Johanna read the letters between the Van Gogh brothers crying: “How they understood each other,” she noted in her diary
Inaugurates a new exhibition in The Hague. Johanna is not happy: she has a large audience, but most go to see works by another painter: Jozef Israëls. “Vincent wanted to paint impossible things, like the Sun, Johanna reflects, searching for an explanation. She is also angry that Vincent’s best works have not been posted. She felt very alone in the middle of that crowd. I am planning to prepare an exhibition with all of Vincent’s work. Sometime this will have to be done, “says Johanna
there are those who laugh
Tireless, he continued with the exhibitions: in 1901 71 Van Goghs were shown in Paris, the great exhibition in Amsterdam arrived in 1905; in London in 1910 Van Gogh’s works were shown at an exhibition on Post-Impressionists in which “there were still those who laughed at his work,” said Vincent Willem Van Gogh, Johanna’s son. His works arrived in Cologne in 1912; to New York, in 1913; to Berlin, in 1914…

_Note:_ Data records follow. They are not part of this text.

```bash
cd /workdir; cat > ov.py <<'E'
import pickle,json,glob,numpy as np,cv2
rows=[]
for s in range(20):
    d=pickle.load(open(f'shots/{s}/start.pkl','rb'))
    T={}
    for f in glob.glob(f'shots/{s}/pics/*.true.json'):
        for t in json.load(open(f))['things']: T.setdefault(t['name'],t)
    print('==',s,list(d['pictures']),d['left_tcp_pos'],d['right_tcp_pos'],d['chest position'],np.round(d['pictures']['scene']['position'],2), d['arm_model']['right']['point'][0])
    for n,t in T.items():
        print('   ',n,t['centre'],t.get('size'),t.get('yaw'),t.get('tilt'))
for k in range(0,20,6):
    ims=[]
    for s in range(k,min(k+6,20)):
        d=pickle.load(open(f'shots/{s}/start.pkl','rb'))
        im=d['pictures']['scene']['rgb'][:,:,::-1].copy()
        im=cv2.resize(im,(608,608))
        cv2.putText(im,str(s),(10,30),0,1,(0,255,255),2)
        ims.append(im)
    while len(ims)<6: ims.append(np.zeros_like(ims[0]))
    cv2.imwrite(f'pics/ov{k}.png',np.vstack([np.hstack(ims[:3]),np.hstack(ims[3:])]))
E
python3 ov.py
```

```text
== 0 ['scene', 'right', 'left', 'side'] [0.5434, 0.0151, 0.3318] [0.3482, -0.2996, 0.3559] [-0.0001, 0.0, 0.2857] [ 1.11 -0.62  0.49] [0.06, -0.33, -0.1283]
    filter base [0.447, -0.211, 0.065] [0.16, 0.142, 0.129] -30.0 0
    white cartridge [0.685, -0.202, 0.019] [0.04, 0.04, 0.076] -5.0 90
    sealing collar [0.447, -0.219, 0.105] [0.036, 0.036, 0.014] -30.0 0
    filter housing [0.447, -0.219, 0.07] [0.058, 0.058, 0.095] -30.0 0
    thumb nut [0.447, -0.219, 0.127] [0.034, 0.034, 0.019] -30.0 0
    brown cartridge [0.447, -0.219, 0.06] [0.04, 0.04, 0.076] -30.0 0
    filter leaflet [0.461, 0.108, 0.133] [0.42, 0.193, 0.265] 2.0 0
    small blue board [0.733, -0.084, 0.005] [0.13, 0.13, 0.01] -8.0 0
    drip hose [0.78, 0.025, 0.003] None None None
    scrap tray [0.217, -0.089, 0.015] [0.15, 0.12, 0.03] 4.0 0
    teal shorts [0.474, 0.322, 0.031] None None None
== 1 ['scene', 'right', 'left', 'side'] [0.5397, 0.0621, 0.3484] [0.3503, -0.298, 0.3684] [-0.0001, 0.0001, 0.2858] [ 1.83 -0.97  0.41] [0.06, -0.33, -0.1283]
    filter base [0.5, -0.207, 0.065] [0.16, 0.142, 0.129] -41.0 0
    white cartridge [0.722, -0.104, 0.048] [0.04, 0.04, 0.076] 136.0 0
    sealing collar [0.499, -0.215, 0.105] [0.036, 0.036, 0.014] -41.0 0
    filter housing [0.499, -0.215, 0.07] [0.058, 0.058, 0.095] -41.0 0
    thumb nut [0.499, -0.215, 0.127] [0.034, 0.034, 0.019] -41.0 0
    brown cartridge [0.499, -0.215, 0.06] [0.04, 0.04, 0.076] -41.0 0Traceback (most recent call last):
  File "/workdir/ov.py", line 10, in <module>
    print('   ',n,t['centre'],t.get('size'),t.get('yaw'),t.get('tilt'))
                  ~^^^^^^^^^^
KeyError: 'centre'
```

His ‘marketing’ strategy consisted of showing a lot, selling what was necessary and saving the great pieces for museums
But it wasn’t easy. In 1905, Johanna’s son told us that the Rijksmuseum in Amsterdam only agreed to hang two of Vincent’s drawings on its walls if they were given to him. The first museum to acquire works by Van Gogh for his collection was the Folkwang in Hagen in Germany, in 1936.
Johanna married the painter Johan Cohen Gosschalk in 1901, whom she widowed in 1912. She was a very active woman. She joined the socialist party, lived in Amsterdam, spent time in New York, translated the Van Gogh brothers’ letters into English, and in 1914 she managed to publish them in Holland.
He died in 1925. “He managed to see the second edition of the letters, a complete success in such a small country,” his son recalled. Her letters were for her the engine of the salvation of Van Gogh’s work.